Why is everybody staring at me? - It's that shirt. You really should not have worn that shirt. Do you have time to change before you meet your Mini-Cohort?
Our Mock Class mentioned that some professors cold call. Is this intimidating if you're not prepared? - I've found that memorizing fortune cookie messages comes in handy. Except, at the end of each fortune add, "at Toyota," as chances are the class is about Toyota. For example, "The smart thing is to prepare for the unexpected...at Toyota." Or, "A journey of a thousand miles begins with a single step...at Toyota."
Our Mock Class also mentioned... - Stop it. My brain is exploding trying to picture what would be mock taught in a mock class. Economic theories from The Onion? Besides, you really should have skipped that session to discover Chick-Fil-A across the bridge.
Who was Joseph Wharton? - He founded our wonderful school along with Benjamin Franklin and Toyota, or something. I don't know, go to Wikipedia. Great facial hair, that guy.
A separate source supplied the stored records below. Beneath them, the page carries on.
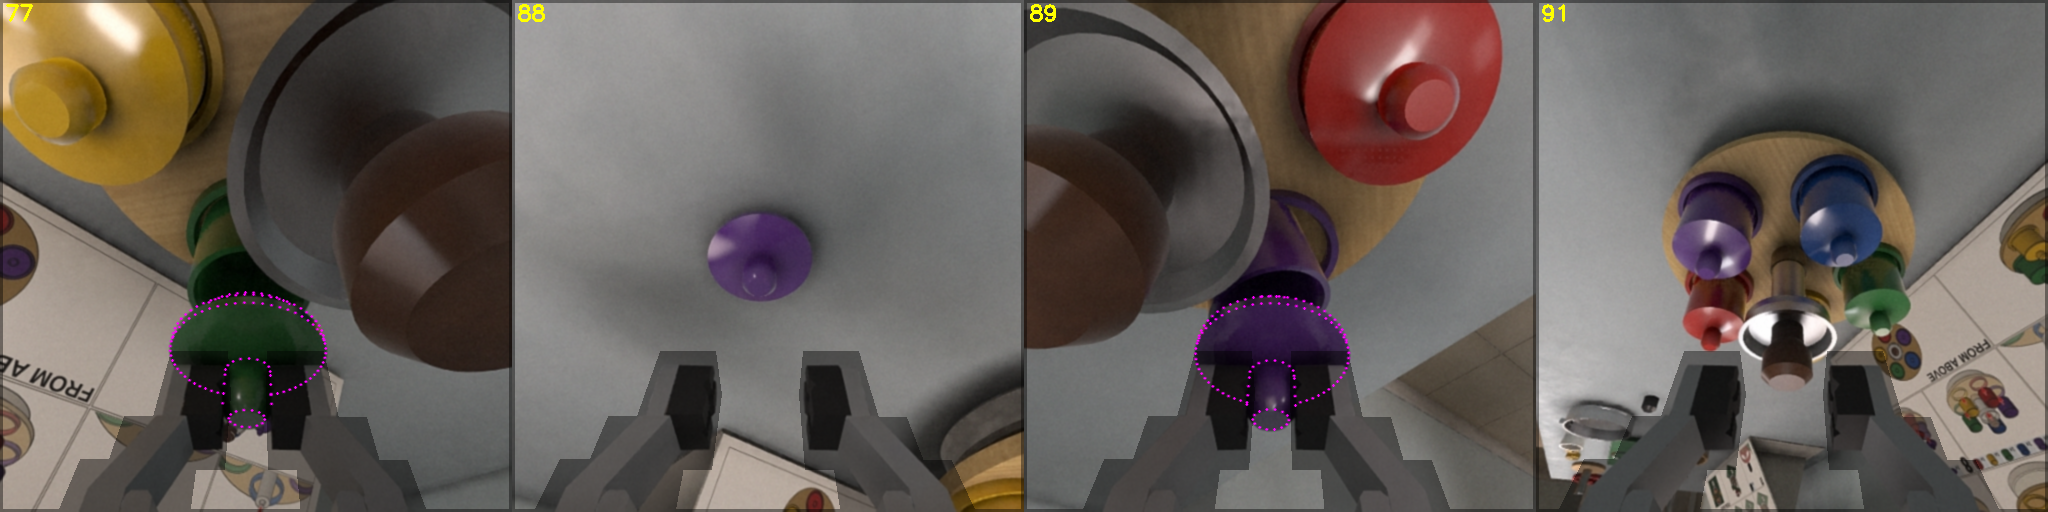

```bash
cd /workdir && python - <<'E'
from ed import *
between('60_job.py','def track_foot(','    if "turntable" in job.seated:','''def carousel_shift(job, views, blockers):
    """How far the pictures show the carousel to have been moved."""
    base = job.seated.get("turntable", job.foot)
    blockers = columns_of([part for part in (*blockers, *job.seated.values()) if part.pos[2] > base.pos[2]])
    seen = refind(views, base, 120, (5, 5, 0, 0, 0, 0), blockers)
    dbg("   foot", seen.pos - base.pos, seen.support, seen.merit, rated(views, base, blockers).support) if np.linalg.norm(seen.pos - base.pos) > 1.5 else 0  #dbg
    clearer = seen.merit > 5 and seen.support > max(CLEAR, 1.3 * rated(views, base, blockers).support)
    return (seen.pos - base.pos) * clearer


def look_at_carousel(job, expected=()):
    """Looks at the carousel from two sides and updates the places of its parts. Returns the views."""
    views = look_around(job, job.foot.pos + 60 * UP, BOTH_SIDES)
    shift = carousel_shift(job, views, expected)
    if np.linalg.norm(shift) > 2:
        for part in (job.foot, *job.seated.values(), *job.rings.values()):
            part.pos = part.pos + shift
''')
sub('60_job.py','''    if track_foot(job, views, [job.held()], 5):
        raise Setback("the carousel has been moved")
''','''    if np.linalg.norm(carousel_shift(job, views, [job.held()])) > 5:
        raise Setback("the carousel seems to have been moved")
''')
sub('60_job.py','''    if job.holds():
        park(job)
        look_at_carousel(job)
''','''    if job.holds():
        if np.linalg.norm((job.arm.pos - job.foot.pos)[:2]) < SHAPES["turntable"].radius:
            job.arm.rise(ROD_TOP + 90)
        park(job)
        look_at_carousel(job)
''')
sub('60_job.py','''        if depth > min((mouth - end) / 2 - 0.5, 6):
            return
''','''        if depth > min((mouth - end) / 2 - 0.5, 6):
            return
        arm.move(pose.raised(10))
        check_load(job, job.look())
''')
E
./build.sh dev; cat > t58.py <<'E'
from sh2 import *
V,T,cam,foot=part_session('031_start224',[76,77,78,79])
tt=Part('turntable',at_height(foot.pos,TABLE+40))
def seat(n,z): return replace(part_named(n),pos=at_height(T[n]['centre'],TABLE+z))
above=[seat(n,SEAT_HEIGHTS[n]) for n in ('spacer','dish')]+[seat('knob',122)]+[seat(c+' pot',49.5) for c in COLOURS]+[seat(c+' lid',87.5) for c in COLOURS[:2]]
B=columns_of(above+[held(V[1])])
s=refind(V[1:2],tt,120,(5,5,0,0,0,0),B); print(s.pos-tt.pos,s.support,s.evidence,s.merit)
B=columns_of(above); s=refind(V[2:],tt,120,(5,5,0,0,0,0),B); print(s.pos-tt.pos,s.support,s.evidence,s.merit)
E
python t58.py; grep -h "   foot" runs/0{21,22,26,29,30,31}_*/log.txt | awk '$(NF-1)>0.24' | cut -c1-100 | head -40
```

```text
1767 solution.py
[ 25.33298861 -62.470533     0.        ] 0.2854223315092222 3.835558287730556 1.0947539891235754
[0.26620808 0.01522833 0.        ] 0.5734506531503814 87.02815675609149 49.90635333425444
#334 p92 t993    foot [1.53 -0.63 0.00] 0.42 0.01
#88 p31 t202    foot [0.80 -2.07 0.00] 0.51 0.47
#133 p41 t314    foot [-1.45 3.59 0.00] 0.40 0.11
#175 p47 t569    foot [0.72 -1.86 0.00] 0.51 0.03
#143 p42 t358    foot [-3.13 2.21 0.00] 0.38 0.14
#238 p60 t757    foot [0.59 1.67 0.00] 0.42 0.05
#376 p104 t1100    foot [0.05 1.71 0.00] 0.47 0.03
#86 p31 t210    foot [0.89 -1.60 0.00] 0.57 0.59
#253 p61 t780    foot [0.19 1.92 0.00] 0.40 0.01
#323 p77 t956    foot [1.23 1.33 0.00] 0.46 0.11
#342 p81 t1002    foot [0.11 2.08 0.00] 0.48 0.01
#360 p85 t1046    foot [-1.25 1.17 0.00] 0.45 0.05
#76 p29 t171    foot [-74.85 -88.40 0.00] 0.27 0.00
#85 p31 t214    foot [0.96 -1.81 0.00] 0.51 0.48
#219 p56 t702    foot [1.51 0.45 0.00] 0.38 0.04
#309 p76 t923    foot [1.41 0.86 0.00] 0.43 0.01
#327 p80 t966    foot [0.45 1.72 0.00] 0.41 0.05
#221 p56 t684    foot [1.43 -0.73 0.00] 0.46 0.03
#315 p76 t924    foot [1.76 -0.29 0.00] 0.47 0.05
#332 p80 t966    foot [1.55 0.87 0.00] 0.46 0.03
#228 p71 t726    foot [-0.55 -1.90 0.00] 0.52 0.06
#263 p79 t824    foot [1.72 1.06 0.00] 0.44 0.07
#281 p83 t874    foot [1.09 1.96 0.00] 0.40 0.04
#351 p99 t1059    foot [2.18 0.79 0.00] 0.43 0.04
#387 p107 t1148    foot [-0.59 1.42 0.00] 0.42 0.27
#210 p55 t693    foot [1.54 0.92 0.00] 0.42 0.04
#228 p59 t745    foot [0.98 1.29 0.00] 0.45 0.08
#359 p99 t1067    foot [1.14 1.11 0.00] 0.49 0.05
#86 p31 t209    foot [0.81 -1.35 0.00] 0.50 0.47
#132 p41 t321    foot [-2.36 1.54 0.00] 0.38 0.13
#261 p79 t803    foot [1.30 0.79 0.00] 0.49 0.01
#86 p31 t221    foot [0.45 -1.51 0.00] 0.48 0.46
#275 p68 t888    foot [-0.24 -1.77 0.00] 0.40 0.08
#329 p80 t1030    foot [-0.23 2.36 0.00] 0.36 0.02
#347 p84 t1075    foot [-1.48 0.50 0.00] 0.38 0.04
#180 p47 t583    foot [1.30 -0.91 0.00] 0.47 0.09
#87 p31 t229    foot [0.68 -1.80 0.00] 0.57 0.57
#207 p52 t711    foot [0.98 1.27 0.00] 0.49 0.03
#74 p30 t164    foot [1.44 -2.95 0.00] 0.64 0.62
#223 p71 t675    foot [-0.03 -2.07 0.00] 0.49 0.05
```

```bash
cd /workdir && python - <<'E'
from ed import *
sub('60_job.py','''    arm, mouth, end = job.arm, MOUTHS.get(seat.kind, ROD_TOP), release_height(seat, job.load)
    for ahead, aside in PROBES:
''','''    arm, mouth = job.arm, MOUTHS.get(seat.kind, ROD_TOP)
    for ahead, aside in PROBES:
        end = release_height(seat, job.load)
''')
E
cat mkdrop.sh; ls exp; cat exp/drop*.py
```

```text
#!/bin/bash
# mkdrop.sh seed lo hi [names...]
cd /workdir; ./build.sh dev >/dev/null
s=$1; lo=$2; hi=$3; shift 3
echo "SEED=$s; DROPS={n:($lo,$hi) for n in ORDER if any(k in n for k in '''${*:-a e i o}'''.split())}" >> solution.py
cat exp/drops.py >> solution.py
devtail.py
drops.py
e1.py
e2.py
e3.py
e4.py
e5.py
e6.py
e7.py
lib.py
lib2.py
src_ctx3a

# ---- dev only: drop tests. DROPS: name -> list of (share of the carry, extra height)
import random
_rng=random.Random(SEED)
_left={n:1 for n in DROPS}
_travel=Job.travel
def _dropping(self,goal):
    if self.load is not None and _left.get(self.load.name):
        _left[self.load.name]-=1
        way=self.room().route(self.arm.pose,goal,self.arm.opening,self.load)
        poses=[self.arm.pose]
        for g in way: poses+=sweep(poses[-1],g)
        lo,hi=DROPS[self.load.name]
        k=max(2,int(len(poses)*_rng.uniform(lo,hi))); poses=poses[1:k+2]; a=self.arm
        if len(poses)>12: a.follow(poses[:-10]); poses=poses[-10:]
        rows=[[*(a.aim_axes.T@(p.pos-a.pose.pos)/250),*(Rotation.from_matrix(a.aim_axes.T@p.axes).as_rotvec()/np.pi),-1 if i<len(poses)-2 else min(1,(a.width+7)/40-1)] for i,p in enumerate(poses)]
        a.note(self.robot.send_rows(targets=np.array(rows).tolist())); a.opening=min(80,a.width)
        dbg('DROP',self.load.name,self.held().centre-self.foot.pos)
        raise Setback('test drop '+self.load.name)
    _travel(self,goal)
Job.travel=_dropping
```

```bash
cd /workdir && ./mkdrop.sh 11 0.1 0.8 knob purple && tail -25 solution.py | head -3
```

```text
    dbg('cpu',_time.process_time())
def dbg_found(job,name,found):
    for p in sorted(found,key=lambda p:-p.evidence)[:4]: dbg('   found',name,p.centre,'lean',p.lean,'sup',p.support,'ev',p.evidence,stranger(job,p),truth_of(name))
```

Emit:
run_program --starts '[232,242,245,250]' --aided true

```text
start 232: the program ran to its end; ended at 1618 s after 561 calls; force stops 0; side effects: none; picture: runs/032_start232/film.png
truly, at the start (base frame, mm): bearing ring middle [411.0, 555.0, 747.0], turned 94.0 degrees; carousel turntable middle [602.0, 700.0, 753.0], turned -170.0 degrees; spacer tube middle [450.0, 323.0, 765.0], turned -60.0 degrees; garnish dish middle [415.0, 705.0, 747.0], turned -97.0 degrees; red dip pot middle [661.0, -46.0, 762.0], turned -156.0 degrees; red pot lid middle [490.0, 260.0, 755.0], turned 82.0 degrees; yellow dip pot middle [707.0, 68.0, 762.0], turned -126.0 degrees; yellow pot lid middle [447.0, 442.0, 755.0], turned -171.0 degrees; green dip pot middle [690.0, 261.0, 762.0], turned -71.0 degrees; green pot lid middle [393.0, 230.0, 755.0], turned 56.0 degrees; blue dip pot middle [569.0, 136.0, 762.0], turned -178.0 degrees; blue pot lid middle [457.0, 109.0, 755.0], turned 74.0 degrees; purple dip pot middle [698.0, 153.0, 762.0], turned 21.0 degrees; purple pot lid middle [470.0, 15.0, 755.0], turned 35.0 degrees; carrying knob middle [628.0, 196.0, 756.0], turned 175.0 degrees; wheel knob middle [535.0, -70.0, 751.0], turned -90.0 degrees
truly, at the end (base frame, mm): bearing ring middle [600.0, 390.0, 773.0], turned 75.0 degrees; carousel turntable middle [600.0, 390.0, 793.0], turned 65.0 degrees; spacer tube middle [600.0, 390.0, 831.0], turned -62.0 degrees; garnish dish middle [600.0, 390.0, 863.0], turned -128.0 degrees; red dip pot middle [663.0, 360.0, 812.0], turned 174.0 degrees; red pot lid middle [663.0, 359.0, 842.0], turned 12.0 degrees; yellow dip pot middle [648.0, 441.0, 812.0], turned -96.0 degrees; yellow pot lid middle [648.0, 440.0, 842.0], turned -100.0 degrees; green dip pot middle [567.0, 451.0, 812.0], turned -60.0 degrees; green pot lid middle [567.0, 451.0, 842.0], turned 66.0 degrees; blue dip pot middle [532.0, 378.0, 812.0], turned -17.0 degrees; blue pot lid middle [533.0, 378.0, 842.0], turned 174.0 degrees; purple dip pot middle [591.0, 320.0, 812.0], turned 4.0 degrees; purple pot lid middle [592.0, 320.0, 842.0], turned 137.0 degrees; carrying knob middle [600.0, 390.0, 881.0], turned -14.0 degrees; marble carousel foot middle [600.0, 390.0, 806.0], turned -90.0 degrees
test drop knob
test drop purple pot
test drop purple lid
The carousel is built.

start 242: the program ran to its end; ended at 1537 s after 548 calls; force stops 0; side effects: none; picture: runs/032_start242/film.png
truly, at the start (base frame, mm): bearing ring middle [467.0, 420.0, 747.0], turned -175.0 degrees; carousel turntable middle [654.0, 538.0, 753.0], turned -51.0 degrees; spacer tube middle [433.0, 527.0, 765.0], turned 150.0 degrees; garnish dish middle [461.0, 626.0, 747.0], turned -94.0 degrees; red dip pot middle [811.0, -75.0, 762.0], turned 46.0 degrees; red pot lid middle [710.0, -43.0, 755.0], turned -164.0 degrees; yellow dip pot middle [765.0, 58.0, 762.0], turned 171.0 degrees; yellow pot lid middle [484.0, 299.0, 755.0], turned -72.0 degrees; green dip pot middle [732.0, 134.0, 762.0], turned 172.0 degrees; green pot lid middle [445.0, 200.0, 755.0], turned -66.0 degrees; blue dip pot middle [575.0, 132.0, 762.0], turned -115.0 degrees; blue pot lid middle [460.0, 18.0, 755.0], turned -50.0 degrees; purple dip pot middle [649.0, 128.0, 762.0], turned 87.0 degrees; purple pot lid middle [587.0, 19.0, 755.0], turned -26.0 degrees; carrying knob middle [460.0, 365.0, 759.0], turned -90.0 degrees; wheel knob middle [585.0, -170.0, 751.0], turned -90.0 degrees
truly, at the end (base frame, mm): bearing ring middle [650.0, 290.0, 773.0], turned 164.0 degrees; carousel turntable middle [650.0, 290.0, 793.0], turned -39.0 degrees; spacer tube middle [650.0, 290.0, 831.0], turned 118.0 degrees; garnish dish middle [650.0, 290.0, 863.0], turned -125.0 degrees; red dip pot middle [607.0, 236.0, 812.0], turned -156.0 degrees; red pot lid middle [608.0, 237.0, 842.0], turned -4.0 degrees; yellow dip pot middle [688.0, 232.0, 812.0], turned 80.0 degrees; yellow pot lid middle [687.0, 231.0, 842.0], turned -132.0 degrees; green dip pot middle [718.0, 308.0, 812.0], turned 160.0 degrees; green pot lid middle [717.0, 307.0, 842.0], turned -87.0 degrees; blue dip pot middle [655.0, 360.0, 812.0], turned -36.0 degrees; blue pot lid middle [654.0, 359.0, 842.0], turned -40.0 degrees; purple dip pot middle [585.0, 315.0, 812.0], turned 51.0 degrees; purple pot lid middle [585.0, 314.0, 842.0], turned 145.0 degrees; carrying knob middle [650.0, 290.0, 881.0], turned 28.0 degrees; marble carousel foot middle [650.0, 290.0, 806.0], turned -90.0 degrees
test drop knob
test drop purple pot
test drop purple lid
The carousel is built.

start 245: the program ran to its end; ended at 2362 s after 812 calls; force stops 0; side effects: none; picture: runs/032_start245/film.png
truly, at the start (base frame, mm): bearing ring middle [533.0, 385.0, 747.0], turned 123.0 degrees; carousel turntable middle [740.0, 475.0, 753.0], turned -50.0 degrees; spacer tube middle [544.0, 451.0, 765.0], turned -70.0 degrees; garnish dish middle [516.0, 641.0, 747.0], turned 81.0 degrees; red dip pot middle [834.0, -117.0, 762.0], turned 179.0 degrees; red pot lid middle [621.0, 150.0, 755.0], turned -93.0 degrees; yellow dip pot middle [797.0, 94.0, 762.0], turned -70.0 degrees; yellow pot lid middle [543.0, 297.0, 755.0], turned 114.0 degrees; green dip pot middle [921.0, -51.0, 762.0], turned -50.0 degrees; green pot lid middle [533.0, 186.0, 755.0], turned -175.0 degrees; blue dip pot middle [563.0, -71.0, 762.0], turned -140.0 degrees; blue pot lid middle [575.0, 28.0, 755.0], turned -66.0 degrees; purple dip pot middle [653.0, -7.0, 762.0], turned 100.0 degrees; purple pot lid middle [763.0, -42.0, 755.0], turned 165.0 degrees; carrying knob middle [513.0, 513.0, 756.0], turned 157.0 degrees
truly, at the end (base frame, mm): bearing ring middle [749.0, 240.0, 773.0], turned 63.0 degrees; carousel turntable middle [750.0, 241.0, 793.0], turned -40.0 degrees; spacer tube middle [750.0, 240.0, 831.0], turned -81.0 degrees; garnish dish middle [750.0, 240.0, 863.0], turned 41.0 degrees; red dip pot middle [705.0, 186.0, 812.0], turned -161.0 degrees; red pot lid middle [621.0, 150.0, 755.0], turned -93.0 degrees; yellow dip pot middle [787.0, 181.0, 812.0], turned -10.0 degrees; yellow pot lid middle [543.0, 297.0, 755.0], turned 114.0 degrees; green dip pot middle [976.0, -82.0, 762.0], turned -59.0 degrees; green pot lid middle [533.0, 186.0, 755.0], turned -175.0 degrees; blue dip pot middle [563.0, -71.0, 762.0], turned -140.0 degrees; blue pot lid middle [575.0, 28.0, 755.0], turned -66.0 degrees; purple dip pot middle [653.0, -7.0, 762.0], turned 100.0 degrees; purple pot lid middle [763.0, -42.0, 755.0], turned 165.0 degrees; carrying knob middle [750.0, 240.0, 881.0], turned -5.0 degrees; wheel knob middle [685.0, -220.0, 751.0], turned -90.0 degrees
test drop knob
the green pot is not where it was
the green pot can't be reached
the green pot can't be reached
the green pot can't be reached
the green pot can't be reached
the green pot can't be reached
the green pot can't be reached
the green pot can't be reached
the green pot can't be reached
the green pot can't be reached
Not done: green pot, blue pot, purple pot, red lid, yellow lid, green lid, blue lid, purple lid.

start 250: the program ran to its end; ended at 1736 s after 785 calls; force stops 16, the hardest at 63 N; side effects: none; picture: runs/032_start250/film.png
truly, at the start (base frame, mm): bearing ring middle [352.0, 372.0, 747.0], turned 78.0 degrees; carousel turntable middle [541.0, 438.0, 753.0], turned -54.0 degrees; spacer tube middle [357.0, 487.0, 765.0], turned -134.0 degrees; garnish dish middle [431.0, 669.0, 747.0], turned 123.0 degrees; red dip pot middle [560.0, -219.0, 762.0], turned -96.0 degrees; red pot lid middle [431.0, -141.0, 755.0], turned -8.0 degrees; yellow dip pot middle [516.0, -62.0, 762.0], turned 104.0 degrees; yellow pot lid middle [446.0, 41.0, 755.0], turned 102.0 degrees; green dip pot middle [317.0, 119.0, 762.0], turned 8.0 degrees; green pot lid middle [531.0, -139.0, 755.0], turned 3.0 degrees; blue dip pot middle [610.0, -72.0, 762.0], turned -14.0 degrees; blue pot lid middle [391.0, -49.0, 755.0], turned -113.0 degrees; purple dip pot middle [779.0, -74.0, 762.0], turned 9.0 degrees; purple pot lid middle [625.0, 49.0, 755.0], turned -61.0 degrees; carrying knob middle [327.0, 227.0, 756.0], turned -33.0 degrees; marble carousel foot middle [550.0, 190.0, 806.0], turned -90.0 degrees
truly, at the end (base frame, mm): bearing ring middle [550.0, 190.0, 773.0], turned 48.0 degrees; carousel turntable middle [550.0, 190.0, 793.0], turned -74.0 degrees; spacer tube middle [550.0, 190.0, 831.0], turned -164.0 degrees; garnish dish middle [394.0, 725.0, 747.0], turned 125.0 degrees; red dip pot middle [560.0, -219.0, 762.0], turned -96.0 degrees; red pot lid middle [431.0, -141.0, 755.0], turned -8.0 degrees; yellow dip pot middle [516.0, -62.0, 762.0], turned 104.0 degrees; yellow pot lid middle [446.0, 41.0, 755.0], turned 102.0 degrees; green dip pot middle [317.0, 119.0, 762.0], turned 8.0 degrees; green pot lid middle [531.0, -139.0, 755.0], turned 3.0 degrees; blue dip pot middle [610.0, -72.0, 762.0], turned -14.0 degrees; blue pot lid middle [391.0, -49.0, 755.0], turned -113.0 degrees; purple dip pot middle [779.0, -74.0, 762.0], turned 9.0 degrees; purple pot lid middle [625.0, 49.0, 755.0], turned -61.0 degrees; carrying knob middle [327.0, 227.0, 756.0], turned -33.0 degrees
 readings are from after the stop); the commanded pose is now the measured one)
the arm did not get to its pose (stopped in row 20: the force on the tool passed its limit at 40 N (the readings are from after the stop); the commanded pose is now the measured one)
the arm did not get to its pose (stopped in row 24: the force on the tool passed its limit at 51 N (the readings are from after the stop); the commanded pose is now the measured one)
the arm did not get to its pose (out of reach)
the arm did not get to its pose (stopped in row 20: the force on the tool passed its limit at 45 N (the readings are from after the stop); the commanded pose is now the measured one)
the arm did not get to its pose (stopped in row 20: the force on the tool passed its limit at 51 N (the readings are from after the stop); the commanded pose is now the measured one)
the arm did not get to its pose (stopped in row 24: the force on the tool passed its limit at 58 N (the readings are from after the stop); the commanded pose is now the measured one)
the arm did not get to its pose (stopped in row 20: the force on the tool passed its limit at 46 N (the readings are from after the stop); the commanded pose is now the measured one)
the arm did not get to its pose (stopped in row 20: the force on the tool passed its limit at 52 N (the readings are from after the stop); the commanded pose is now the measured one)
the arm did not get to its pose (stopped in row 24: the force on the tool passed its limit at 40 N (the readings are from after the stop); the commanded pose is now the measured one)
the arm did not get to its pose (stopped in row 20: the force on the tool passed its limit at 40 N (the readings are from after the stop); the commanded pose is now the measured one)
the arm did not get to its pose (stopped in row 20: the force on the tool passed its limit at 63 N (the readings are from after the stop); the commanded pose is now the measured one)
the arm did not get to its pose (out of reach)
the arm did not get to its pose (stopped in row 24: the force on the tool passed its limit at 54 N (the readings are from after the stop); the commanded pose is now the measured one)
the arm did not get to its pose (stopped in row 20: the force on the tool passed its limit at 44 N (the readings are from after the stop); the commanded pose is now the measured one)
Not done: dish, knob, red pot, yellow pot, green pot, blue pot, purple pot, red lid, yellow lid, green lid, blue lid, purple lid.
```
Is it okay to rollerblade to school in the morning? - No. No, it is not.
In the Wharton brochures, the students are always laughing. What are they talking about? - A rather arcane joke about controlling the money supply in an open economy. Really, the joke wasn't that funny.
Remember that toy orange gun that came with the original Nintendo system? How did that thing work? I mean, how did the TV know where the gun was pointed? - Great question. I have been petitioning strongly for a Nintendo case study in hopes of answering this exact question. I would recommend making your enrollment contingent on such a case study. Nobody seems to listen to me around here anymore.
Have you enjoyed your time at Wharton? - OMG! Best! Time! Ever!!!!! Let me tell you about this time my Cohort was playing Rock Band...wait, where are you going?! Hey, CONGRATULATIONS!!!